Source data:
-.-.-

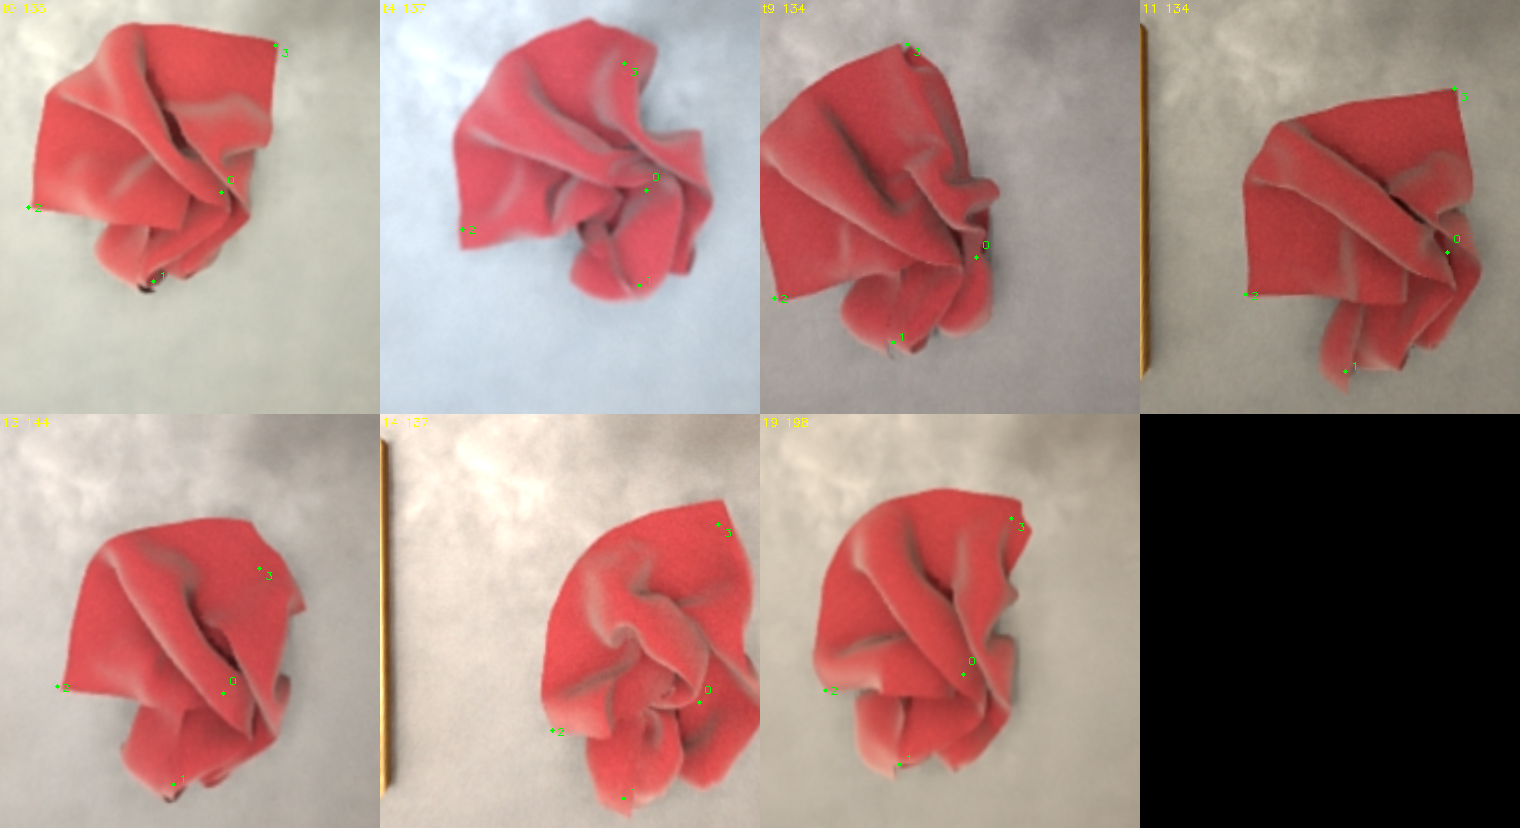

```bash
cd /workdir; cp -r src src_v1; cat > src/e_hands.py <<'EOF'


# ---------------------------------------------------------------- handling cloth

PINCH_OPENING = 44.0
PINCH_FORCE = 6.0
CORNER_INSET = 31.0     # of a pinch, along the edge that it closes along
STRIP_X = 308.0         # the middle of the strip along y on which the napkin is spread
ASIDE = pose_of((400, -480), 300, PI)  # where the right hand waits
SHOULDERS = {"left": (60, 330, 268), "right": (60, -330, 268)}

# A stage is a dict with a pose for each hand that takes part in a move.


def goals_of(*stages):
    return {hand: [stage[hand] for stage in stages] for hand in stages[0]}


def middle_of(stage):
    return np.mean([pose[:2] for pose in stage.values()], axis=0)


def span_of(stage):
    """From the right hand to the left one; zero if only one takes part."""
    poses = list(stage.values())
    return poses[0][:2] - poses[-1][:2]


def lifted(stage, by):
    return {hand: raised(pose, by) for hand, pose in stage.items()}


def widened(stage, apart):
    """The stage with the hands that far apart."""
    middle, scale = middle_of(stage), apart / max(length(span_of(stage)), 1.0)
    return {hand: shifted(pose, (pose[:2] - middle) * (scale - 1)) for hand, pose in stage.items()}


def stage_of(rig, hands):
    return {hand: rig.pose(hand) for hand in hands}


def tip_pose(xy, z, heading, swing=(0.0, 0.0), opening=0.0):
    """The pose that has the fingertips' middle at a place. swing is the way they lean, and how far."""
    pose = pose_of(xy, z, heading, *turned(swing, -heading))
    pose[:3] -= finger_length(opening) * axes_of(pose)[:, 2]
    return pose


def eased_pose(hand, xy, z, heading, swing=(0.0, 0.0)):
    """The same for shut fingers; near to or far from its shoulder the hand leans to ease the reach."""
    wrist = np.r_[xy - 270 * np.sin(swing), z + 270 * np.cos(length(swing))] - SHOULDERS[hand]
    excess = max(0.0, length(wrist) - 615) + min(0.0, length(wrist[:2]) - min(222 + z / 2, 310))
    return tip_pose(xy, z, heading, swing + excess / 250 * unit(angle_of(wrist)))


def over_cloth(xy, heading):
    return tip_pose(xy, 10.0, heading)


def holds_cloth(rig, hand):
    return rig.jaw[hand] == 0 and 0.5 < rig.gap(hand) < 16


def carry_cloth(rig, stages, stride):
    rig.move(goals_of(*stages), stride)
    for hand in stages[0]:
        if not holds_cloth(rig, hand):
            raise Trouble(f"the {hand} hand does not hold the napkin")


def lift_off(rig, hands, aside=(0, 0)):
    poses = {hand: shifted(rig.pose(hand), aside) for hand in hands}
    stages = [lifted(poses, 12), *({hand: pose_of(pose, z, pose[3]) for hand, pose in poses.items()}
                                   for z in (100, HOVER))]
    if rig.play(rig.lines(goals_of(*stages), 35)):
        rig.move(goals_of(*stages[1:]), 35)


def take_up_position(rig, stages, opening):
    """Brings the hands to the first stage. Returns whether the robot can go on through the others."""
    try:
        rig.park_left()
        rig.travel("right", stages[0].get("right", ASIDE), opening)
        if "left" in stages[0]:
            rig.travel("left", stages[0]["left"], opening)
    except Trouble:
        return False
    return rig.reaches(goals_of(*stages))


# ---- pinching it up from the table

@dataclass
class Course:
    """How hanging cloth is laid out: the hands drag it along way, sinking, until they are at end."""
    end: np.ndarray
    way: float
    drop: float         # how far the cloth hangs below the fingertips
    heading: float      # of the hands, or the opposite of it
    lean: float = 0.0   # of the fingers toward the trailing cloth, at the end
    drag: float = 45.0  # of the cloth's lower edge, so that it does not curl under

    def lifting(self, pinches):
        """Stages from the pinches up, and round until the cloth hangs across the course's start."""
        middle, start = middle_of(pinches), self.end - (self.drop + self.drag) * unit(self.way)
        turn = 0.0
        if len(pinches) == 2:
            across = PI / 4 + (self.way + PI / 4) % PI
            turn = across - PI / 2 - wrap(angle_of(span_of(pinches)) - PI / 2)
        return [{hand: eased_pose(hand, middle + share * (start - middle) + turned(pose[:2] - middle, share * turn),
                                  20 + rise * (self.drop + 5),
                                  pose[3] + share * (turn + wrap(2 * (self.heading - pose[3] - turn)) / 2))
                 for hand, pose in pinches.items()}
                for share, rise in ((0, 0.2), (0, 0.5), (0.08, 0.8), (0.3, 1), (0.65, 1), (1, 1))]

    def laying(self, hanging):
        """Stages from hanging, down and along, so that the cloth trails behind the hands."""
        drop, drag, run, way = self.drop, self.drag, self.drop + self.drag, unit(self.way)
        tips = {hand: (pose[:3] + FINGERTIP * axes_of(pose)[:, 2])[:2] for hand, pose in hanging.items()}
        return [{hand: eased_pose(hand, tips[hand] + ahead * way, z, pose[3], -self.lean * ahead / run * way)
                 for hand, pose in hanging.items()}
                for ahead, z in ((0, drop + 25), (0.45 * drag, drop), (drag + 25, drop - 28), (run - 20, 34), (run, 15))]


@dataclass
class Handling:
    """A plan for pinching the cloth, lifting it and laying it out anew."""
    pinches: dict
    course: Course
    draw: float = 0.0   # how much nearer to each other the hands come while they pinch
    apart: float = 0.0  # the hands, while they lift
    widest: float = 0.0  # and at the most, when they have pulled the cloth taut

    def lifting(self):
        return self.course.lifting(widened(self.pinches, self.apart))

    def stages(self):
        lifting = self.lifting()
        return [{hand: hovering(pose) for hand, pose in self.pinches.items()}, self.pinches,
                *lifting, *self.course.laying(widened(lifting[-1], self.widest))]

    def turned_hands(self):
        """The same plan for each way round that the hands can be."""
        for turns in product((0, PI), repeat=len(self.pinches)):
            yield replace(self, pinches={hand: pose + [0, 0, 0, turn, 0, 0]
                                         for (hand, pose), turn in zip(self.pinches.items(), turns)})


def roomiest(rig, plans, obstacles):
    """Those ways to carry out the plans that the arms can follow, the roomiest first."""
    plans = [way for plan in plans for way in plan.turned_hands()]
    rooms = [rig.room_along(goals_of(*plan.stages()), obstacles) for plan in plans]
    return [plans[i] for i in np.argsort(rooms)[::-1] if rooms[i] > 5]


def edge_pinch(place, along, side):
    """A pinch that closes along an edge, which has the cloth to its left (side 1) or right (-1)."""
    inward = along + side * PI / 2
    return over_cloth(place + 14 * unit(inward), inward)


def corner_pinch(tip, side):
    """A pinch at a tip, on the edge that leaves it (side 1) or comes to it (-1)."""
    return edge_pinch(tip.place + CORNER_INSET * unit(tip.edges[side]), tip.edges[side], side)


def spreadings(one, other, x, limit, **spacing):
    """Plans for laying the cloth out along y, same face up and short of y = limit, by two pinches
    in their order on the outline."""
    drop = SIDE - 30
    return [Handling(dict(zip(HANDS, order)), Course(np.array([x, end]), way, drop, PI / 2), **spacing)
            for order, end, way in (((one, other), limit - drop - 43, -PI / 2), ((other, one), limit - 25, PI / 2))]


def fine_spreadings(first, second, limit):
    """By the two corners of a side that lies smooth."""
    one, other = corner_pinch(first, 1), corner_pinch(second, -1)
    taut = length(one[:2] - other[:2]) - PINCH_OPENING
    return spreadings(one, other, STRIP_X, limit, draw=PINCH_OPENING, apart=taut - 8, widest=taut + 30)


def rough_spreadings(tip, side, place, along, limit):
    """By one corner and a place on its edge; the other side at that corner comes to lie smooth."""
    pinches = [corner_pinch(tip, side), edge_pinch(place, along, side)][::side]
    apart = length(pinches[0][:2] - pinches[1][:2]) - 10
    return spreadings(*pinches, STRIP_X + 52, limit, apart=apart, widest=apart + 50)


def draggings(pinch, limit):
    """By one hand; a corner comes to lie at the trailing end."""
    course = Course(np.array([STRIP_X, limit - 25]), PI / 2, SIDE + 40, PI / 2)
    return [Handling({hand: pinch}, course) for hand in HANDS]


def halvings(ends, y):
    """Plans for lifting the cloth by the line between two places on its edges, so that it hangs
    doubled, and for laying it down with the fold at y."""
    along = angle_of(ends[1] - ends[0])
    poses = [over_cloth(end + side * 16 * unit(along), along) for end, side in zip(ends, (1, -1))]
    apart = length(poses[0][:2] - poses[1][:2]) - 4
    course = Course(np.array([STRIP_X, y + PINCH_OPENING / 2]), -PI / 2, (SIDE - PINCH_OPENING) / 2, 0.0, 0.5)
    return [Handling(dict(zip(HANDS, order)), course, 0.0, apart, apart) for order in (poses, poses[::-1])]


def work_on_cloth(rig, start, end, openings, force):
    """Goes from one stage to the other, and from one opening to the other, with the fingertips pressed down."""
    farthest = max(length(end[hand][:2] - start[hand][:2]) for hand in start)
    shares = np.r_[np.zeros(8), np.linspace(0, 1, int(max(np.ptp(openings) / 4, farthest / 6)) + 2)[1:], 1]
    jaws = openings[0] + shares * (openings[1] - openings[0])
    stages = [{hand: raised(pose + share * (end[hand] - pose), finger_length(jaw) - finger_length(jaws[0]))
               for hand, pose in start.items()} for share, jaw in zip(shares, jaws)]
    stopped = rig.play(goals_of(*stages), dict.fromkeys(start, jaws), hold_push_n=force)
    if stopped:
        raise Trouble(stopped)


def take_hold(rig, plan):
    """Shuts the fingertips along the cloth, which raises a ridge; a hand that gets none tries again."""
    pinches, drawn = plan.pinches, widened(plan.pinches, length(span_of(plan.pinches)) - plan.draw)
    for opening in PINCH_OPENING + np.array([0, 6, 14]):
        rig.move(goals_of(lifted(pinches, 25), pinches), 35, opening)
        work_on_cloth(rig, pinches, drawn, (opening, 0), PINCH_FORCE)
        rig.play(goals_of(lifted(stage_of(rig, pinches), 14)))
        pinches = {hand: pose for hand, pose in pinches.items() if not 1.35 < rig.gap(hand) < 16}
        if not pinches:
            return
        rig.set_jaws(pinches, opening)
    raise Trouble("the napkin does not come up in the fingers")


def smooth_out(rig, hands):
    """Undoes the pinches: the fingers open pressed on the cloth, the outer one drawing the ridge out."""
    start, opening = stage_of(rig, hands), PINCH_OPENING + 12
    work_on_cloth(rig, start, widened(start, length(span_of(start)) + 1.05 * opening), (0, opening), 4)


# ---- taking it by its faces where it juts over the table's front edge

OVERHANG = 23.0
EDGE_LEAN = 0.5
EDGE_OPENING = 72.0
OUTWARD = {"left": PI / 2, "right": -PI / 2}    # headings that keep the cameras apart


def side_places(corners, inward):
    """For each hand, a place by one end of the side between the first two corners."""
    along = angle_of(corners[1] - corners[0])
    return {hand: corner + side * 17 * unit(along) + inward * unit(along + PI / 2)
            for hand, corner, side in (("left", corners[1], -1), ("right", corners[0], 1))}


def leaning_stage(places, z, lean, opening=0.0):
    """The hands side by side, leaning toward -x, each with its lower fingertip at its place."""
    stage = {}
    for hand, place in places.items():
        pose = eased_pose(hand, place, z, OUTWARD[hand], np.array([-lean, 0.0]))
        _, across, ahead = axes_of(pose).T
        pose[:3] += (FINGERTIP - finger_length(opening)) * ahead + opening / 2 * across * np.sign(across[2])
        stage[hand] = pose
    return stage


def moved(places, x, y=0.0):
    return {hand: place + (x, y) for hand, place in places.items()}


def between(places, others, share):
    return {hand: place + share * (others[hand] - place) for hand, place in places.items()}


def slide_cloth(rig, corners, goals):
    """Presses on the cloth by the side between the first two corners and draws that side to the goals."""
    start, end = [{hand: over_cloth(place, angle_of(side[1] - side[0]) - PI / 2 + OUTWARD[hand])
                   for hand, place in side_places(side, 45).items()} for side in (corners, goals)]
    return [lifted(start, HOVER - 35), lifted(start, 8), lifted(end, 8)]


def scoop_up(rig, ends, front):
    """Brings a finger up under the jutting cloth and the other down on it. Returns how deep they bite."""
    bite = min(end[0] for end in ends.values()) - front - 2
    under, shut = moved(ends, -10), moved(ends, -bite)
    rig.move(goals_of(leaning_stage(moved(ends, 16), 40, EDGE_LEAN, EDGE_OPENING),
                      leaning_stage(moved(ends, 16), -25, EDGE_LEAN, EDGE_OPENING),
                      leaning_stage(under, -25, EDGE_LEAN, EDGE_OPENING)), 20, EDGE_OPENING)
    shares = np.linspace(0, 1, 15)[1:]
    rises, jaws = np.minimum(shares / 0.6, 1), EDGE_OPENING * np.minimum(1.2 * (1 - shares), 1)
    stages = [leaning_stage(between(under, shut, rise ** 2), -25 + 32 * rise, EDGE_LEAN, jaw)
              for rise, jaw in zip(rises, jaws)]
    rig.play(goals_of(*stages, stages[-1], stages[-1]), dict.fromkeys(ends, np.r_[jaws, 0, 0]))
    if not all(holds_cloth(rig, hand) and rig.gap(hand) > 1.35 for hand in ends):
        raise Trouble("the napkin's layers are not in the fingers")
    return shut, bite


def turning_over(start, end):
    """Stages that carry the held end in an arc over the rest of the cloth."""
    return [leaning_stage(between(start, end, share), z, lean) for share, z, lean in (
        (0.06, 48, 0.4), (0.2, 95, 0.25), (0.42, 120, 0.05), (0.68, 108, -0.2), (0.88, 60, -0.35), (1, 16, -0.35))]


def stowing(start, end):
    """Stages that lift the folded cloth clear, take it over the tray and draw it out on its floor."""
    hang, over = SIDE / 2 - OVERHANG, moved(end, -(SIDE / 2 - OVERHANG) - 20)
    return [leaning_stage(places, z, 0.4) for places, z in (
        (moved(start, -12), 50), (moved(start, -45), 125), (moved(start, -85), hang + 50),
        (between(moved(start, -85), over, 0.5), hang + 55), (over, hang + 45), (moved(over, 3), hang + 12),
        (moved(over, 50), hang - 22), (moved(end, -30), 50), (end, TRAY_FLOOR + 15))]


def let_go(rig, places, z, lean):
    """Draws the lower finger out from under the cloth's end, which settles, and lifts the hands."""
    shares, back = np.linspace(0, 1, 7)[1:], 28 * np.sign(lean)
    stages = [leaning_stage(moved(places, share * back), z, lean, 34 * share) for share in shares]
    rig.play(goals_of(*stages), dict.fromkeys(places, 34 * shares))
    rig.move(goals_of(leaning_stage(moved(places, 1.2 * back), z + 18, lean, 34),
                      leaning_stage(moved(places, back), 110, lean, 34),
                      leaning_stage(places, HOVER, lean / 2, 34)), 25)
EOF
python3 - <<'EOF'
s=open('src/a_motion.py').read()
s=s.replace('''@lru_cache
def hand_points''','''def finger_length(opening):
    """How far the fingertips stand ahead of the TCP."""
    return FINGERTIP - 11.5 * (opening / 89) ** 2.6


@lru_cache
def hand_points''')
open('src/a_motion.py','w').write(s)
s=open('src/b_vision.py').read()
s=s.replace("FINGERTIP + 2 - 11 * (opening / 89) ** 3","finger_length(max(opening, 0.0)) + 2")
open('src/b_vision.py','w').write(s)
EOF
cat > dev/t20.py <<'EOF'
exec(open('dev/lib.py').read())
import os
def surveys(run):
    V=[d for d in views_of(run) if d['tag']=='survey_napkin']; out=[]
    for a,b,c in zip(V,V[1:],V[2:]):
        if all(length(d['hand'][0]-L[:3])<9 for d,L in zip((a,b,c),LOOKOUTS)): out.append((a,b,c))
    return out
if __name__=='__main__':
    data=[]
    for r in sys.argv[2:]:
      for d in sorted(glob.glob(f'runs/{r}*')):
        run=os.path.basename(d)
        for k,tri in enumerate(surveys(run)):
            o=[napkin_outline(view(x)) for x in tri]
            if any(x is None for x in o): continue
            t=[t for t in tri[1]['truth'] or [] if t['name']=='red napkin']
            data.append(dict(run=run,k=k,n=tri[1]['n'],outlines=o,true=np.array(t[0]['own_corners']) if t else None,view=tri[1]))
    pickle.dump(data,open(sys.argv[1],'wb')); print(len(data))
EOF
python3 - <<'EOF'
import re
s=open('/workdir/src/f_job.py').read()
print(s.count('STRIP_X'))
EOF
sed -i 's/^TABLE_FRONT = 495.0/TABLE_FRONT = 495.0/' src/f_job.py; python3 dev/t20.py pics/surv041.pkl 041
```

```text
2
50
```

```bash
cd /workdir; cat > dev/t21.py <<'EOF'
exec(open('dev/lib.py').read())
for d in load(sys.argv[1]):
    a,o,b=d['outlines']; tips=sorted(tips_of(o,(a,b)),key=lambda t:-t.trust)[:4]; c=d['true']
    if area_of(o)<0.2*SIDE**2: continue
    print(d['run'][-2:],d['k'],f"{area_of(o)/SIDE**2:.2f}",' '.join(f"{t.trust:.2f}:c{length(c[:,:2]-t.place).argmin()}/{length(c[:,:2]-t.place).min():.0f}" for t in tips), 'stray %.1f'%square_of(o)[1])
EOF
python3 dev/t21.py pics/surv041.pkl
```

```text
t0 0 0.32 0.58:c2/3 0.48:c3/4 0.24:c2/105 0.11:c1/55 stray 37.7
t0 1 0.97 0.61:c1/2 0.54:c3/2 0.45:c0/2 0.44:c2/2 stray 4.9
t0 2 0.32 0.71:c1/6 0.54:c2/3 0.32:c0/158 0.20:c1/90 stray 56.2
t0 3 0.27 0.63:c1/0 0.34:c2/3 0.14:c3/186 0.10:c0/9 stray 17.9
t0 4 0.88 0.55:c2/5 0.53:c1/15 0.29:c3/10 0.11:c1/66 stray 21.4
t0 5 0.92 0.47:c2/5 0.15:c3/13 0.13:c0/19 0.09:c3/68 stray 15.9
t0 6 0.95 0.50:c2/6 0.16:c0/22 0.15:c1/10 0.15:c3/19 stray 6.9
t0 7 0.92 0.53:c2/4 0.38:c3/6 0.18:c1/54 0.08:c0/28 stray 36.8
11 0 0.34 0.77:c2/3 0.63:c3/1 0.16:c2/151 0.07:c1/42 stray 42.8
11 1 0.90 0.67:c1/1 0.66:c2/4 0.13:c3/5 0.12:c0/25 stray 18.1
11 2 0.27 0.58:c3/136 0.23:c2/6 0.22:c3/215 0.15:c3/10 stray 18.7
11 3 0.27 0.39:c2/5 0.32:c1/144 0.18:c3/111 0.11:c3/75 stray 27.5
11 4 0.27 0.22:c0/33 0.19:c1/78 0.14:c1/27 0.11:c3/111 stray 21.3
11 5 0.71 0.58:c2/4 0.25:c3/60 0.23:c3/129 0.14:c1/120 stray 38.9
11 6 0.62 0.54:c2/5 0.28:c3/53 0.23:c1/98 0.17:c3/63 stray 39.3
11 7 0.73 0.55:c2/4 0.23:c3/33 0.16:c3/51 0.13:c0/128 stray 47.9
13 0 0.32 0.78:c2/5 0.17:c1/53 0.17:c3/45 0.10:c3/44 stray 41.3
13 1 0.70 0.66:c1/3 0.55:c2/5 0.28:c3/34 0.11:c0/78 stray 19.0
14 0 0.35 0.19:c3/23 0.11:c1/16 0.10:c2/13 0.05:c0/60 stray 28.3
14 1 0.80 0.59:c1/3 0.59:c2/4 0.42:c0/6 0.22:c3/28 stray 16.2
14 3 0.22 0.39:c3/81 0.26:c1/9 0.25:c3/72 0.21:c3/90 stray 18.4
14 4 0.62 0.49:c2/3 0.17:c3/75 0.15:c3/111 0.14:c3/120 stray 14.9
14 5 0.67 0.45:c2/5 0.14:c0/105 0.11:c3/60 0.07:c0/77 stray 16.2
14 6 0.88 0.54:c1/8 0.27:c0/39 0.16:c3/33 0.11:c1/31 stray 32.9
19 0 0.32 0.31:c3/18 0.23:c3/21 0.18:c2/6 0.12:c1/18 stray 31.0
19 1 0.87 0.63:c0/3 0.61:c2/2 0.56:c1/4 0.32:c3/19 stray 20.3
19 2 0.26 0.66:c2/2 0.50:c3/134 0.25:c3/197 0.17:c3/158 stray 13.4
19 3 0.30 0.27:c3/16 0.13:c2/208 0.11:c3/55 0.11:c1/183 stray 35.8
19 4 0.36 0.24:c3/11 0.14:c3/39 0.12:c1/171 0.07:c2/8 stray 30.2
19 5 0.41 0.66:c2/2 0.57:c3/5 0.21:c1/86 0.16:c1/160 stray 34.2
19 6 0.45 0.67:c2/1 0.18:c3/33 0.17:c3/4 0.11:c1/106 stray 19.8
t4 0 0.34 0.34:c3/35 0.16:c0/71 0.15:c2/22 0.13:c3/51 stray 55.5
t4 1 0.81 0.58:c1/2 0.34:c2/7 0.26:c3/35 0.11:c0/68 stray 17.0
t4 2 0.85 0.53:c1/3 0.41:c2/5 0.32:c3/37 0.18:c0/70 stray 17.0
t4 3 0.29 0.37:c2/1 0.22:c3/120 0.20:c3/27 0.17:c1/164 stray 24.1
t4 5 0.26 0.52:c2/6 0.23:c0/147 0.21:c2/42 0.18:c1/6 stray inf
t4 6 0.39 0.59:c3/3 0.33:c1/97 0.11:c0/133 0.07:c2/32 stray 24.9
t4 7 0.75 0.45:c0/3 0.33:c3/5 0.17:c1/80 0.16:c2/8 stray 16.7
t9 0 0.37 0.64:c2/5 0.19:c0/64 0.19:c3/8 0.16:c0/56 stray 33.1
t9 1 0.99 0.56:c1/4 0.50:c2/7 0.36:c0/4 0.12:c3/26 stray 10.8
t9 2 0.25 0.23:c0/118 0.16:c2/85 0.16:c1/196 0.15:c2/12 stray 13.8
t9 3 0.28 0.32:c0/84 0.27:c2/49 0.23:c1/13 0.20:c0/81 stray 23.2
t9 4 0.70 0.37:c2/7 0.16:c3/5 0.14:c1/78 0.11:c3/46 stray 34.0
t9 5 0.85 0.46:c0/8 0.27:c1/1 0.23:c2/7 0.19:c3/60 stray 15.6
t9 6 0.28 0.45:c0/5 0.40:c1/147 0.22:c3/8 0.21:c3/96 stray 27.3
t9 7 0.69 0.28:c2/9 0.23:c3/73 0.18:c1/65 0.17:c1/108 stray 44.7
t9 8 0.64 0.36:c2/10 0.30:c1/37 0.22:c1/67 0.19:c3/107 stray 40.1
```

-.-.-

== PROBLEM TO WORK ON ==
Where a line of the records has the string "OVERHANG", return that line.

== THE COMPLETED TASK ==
OVERHANG = 23.0
    hang, over = SIDE / 2 - OVERHANG, moved(end, -(SIDE / 2 - OVERHANG) - 20)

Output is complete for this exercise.